The writer was Kandinsky. Many of Marc’s and Kandinsky’s works and other important collections and donations are now housed, ironically, in the mansion that belonged to Franz von Lenbach, the wealthy painter of official portraits and one of the main figures against whom Kandinsky was reacting. A study by the gallery’s then-director, Armin Zweite, with biographies of the artists and commentaries by Annegret Hoberg on the paintings reproduced, The Blue Rider in the Lenbachhaus, Munich (2000) provides an indication of the riches of the collection which also includes works by Münter, Macke, Alexei Jawlensky, and Paul Klee.

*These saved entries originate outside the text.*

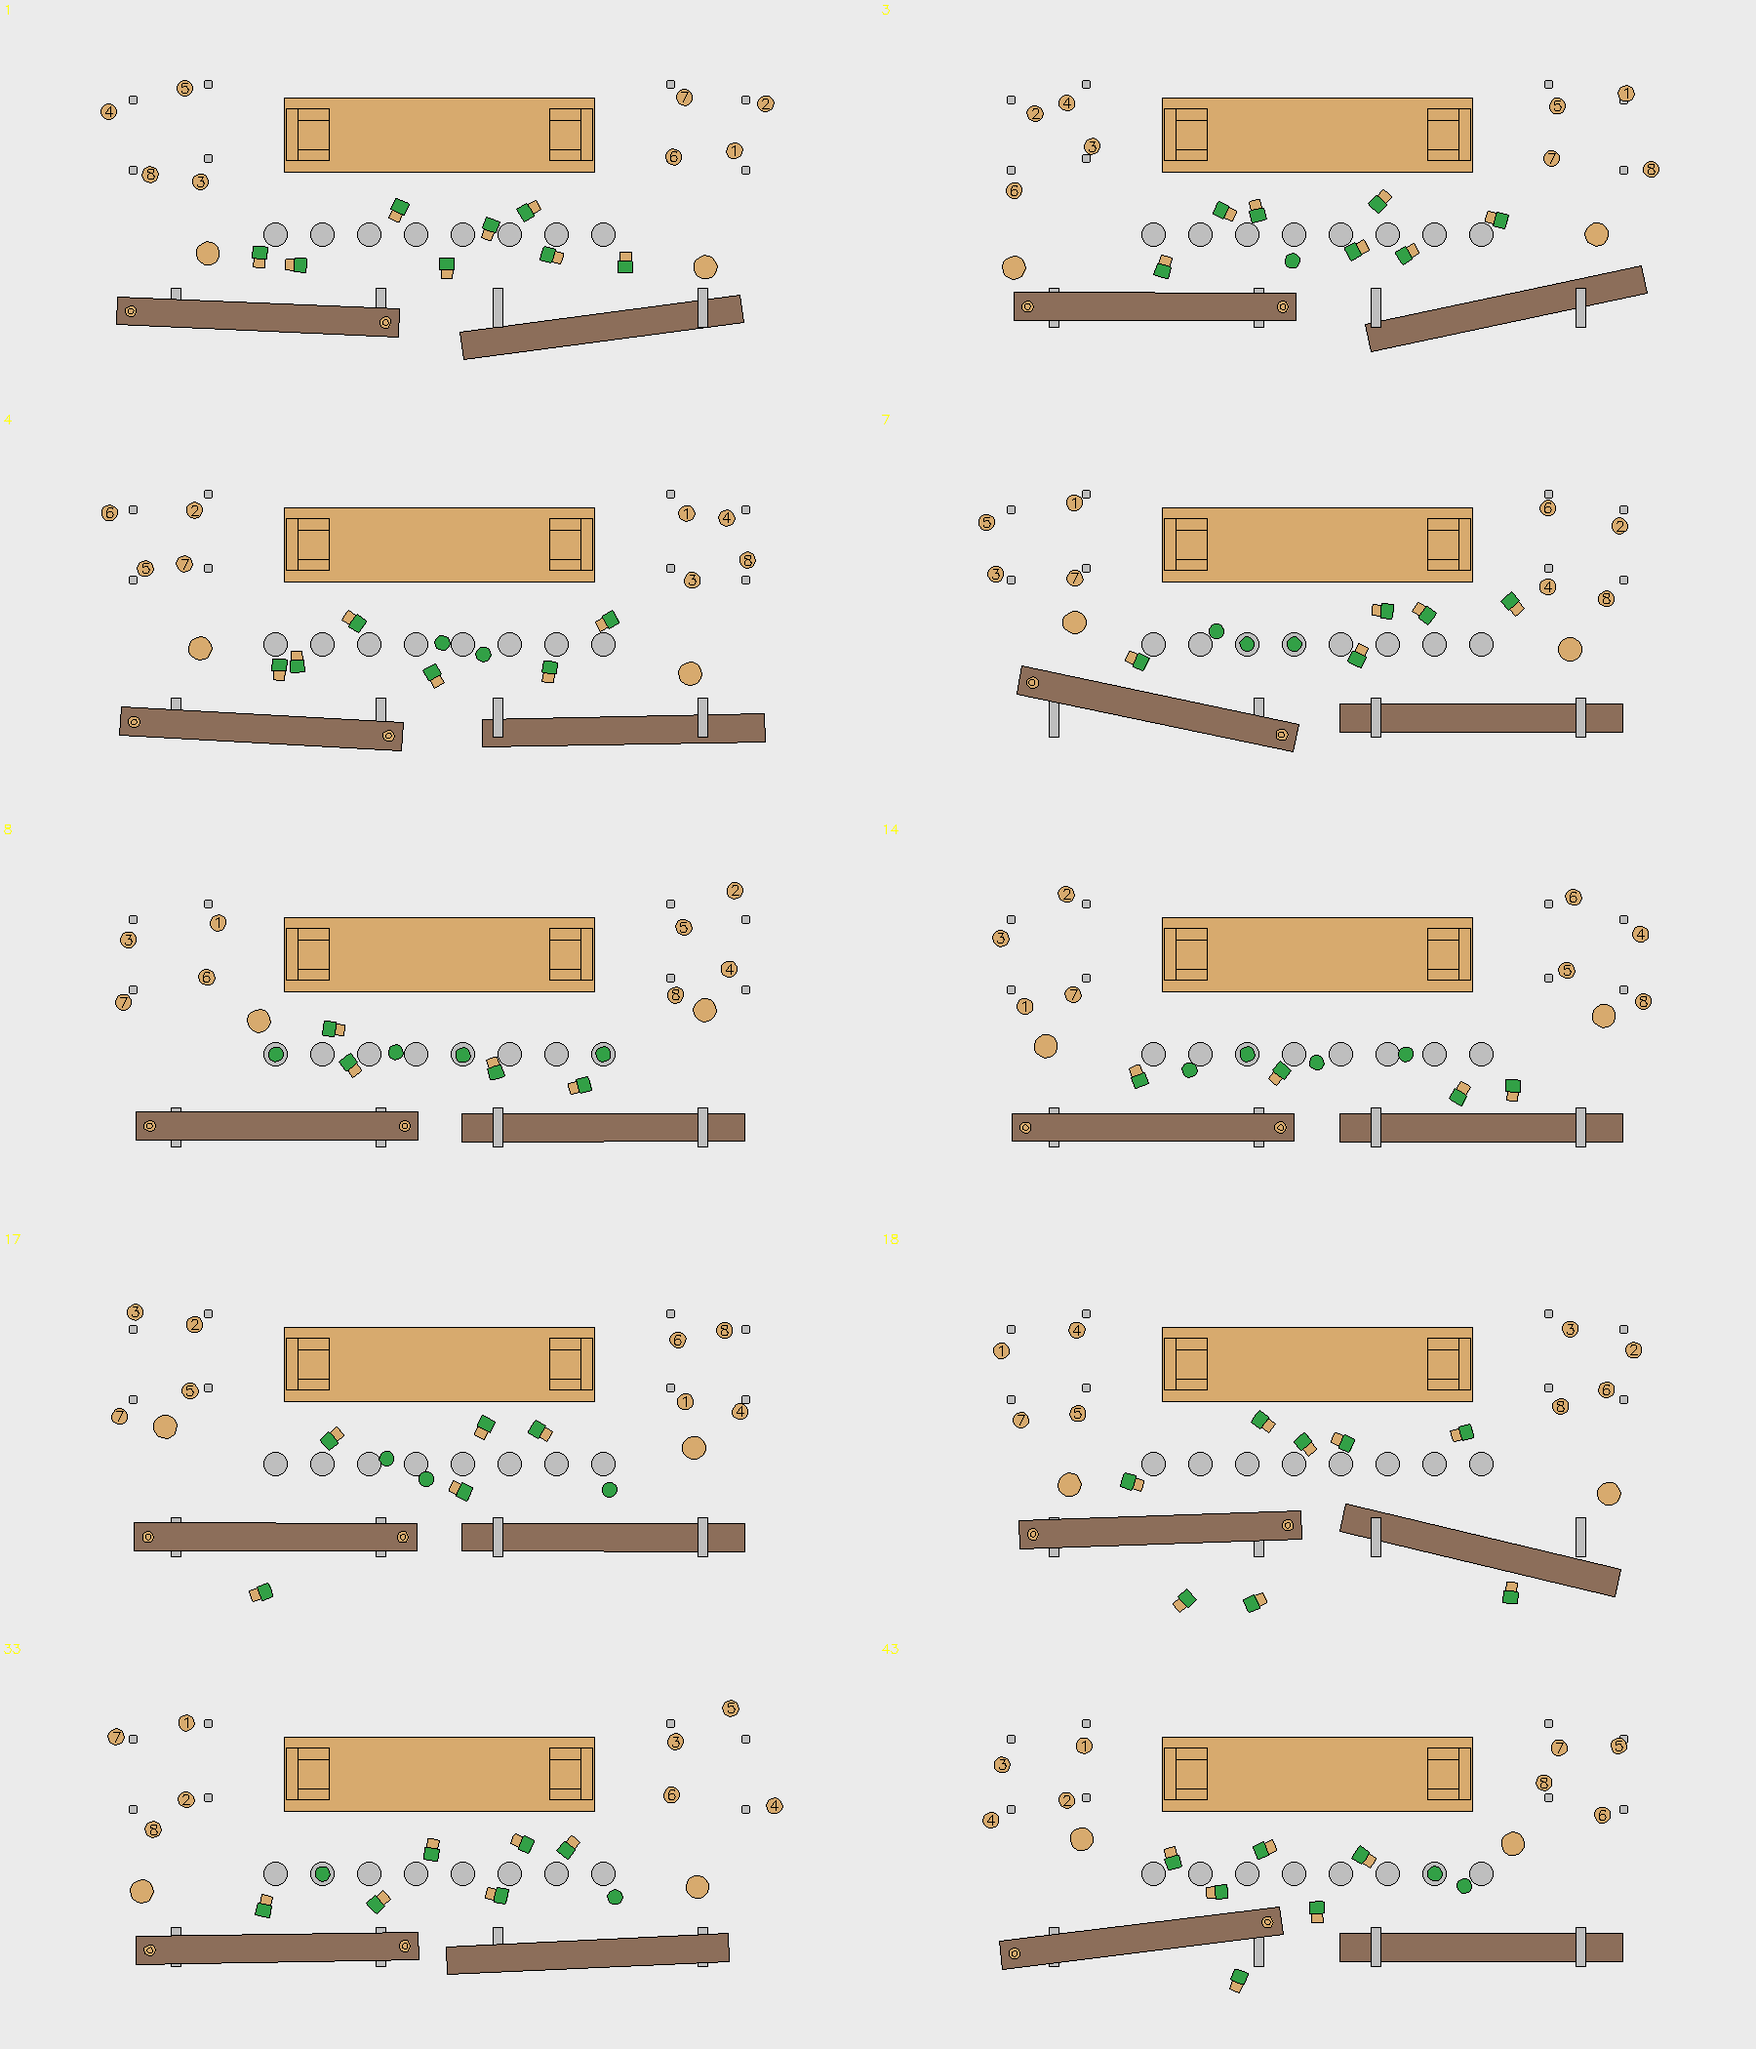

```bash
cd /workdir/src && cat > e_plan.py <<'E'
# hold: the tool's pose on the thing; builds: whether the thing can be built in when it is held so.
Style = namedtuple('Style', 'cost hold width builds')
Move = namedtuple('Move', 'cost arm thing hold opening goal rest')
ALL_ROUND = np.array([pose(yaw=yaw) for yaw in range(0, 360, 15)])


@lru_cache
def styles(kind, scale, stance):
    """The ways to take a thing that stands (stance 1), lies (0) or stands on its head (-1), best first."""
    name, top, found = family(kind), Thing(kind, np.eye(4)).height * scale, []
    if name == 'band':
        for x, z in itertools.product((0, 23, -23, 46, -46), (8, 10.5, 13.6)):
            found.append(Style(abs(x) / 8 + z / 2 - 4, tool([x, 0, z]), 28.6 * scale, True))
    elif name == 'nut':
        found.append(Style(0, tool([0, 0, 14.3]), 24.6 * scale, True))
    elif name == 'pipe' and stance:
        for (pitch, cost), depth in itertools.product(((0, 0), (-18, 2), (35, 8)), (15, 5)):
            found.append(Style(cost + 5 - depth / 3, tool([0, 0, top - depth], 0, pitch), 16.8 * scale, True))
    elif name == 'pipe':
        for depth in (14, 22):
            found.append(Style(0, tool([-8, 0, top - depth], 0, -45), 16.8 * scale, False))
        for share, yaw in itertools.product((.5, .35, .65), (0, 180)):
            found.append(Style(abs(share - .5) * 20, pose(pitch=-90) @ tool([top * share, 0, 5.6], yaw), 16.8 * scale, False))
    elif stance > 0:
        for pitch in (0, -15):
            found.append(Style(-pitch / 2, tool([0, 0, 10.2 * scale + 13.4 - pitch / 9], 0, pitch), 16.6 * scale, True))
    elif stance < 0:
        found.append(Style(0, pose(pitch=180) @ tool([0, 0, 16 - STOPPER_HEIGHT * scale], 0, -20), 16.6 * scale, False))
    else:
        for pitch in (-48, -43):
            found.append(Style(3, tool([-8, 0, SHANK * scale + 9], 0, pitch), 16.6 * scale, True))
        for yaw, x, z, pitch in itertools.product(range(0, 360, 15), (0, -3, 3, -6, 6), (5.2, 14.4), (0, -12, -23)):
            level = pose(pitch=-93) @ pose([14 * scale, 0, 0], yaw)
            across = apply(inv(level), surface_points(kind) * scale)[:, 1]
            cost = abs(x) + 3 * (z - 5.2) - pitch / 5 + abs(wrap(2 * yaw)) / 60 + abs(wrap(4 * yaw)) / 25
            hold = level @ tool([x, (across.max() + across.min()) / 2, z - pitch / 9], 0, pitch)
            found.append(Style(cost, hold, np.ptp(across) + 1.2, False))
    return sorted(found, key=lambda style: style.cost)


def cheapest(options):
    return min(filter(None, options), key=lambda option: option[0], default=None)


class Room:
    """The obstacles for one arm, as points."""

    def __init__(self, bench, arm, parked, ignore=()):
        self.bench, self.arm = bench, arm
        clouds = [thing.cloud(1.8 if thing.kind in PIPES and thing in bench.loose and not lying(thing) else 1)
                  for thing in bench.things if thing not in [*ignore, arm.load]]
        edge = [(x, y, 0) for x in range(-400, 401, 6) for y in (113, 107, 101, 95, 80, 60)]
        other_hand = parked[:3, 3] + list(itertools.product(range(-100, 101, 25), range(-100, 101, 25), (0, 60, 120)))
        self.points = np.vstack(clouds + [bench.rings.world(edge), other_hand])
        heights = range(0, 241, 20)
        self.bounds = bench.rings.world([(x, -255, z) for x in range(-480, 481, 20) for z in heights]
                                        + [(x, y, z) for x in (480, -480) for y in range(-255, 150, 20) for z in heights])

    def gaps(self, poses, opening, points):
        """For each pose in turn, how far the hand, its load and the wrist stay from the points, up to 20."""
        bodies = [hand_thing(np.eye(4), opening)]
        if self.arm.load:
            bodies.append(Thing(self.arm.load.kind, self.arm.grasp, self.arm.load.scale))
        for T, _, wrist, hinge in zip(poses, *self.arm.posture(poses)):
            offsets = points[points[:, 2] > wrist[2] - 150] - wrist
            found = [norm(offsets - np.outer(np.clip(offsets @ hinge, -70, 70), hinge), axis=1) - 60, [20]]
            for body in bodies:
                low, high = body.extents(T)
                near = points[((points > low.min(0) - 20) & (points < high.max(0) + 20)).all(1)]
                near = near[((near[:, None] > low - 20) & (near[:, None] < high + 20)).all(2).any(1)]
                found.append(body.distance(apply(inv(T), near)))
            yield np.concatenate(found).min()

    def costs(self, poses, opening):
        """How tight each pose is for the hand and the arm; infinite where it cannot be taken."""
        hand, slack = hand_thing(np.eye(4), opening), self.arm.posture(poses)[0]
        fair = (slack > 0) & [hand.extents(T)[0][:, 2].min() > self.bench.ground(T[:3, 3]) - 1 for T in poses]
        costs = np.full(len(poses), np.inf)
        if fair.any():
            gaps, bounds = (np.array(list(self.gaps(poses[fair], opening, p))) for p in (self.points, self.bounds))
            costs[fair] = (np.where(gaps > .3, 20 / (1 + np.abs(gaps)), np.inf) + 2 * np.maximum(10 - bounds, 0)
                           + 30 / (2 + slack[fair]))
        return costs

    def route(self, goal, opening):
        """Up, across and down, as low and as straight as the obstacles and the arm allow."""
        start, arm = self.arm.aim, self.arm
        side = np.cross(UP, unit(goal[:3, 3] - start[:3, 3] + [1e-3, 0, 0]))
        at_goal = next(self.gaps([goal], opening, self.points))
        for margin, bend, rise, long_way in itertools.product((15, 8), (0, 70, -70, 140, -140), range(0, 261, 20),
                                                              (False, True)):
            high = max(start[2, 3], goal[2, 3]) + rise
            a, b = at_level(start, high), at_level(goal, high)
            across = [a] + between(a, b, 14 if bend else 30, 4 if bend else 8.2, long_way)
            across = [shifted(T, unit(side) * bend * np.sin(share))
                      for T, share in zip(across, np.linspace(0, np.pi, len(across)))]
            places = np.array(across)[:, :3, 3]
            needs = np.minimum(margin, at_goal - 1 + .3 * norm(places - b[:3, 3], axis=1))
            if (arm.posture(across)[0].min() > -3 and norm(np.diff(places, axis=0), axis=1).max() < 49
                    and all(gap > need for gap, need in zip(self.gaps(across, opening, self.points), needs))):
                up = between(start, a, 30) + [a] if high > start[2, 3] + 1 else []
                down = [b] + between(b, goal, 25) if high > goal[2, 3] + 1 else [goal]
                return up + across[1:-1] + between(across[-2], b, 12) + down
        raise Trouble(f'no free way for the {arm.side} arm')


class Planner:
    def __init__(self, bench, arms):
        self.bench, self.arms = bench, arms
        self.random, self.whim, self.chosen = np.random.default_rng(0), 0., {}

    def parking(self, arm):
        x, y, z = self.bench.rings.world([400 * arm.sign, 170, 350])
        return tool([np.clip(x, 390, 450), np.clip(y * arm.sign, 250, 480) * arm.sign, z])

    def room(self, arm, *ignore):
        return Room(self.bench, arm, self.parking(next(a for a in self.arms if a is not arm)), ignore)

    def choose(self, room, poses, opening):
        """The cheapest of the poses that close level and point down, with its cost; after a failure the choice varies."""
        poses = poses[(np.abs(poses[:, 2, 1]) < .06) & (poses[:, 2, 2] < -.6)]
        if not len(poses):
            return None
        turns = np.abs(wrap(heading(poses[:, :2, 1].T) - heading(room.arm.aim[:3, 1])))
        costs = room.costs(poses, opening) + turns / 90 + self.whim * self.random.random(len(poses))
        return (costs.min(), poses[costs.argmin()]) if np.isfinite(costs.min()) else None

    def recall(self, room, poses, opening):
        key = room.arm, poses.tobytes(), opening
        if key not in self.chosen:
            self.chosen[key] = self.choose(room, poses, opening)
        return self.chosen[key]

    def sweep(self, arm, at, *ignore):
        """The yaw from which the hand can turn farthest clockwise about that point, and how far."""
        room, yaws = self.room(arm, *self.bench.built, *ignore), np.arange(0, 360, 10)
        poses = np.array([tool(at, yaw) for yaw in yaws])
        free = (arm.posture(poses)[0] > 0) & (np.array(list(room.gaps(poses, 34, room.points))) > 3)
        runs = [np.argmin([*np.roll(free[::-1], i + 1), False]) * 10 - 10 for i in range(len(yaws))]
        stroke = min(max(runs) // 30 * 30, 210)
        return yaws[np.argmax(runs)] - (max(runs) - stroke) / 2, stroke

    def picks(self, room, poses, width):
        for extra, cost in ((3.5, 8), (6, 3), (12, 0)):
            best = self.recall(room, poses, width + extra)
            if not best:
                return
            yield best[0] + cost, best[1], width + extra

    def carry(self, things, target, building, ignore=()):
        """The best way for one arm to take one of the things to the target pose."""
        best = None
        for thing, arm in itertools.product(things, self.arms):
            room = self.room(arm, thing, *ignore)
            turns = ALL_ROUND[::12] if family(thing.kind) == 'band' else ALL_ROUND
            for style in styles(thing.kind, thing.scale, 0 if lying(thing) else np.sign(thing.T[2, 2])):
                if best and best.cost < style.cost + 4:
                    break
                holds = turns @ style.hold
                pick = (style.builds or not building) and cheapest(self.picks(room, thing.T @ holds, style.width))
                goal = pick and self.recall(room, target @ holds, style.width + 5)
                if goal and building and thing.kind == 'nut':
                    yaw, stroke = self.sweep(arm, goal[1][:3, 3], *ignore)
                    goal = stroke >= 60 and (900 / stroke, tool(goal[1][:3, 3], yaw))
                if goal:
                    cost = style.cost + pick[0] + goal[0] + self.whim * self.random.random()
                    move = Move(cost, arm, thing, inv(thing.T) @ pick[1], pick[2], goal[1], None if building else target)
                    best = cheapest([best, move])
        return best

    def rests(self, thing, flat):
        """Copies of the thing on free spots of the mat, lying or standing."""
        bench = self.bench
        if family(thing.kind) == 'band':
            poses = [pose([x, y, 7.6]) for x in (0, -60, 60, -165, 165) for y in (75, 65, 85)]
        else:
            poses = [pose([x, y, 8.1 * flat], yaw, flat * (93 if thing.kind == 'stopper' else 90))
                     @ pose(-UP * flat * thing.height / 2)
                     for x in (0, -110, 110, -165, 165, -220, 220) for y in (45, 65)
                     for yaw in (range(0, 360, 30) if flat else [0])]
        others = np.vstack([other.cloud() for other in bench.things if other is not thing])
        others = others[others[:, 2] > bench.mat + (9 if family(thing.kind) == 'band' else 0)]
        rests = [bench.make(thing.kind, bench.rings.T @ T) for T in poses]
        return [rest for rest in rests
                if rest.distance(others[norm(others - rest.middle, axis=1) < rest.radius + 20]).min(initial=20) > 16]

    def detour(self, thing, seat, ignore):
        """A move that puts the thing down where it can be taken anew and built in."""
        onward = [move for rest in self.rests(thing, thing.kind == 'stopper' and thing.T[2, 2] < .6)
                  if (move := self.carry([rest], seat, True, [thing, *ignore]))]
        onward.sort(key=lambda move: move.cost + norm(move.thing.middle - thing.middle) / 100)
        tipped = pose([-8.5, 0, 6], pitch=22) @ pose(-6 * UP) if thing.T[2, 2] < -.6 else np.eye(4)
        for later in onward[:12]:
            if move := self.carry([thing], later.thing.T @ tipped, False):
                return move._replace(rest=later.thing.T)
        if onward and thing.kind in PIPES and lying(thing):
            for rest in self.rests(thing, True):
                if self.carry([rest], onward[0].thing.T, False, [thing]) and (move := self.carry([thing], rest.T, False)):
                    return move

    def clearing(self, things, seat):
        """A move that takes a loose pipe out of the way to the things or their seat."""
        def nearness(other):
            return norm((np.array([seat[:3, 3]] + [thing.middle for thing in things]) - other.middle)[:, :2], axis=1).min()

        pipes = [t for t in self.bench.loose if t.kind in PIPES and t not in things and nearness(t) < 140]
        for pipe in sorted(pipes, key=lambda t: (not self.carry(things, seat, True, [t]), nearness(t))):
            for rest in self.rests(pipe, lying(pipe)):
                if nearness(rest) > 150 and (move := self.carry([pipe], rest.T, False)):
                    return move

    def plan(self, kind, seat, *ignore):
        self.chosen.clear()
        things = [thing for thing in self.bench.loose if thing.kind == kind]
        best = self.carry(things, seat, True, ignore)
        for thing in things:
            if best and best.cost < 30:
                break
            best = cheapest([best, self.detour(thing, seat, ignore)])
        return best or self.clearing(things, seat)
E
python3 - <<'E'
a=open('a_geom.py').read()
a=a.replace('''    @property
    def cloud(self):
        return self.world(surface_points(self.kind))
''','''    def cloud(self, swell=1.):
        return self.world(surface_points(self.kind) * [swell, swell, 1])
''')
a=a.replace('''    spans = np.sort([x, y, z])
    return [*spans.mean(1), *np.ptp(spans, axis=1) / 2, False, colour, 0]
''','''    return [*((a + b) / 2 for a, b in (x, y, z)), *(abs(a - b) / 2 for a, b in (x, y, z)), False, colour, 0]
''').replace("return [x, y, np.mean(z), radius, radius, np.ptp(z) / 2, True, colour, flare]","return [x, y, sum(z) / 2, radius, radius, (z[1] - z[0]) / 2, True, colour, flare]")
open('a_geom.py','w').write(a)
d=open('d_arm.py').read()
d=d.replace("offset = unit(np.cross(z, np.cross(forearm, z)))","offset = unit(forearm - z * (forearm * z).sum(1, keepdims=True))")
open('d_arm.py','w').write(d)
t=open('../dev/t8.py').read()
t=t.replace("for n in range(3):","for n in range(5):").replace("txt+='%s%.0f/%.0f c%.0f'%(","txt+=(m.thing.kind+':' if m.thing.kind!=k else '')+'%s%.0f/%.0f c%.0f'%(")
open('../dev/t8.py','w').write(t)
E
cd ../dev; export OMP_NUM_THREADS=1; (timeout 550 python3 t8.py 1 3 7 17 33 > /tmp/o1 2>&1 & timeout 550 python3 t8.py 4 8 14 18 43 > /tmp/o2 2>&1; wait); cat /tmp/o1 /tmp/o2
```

Marc provided a link between Munich and Berlin and between the Blaue Reiter and the very different artists of the Brücke and the circle around the Berlin dealer and critic Herwarth Walden’s literary and artistic weekly, Der Sturm. Marc collaborated with Walden to organize the Erster Deutscher Herbstsalon in Berlin in 1913. There, too, Marc met Walden’s former wife, the poet Else Lasker-Schüler. This relationship produced Marc’s Postcards to Prince Jussuf. The originals of these twenty-eight small paintings, all featuring animals, sent by Marc to Lasker-Schüler between 1912 and 1914, are now divided between the Bavarian state collections and the Nationalgalerie in Berlin and are reproduced together in a book by Peter-Klaus Schuster, which tells in a preface much about this collaborative project.[9]

The Symbolists at the end of the 19th Century had been concerned with “the Spiritual.” In France this had involved some of them with the Rosicrucian revival of the 1890s, and the Symbolist heritage left a strong imprint on Munich painters and writers, among them the criminally undertranslated poet Stefan George. They were interested in the new spiritualist movements, especially Theosophy, whose apostle Rudolf Steiner was read by Kandinsky. The Russians in Munich brought with them their own tradition of mystical speculation.[10]


[1] Wassily Kandinsky and Franz Marc, The Blaue Reiter Almanac, 104.

[2] “Painters, Patronage and the Art Market in Germany, 1880-1914,” Past and Present, No. 123, May 1989.

[3] Peter Paret, The Berlin Secession: Modernism and Its Enemies in Imperial Germany, (Cambridge, Mass: Belknap Press of Harvard University Press, 1980) 269.

[4] Maria Martha Makela, The Munich Secession: Art and Artists in Turn-of-the-Century Munich, (Princeton, N.J.: Princeton University Press, 1990).

[5] Carl Schorske, Fin-de-Siècle Vienna: Politics and Culture (Knopf, 1980), 200-209.

[6] For a valuable detailed account of the economic situation of Munich artists, see Robin Lenman, “A Community in Transition: Painters in Munich 1886–1924,” in Central European History Vol. 10, March 1983. See also his “Politics and Culture: The State and the Avant-Grade in Munich, 1886–1914” in Richard Evans, ed., Society and Politics in Wilhelmine Germany (Barnes and Noble, 1978).

[7] The monograph by Annelies Krekel-Aalberse, Art Nouveau and Art Deco Silver (1989), illustrates the tension in trends, and also shows, in such objects as a silver caviar dish or a tea caddy set with amethysts, the class for whom artisans were working.

[8] Seth Taylor, Left-Wing Nietzscheans: The Politics of German Expressionism 1910–1920 (Walter de Gruyter, 1990).

[9] Peter-Klaus Schuster, Franz Marc, and Else Lasker-Schüler, Franz Marc, postcards to Prince Jussuf, (Munich: Prestel, 1988).

[10] For a discussion of these see Rose-Carol Washton Long, Kandinsky: The Development of an Abstract Style (Oxford University Press,1980), especially Chapter 2.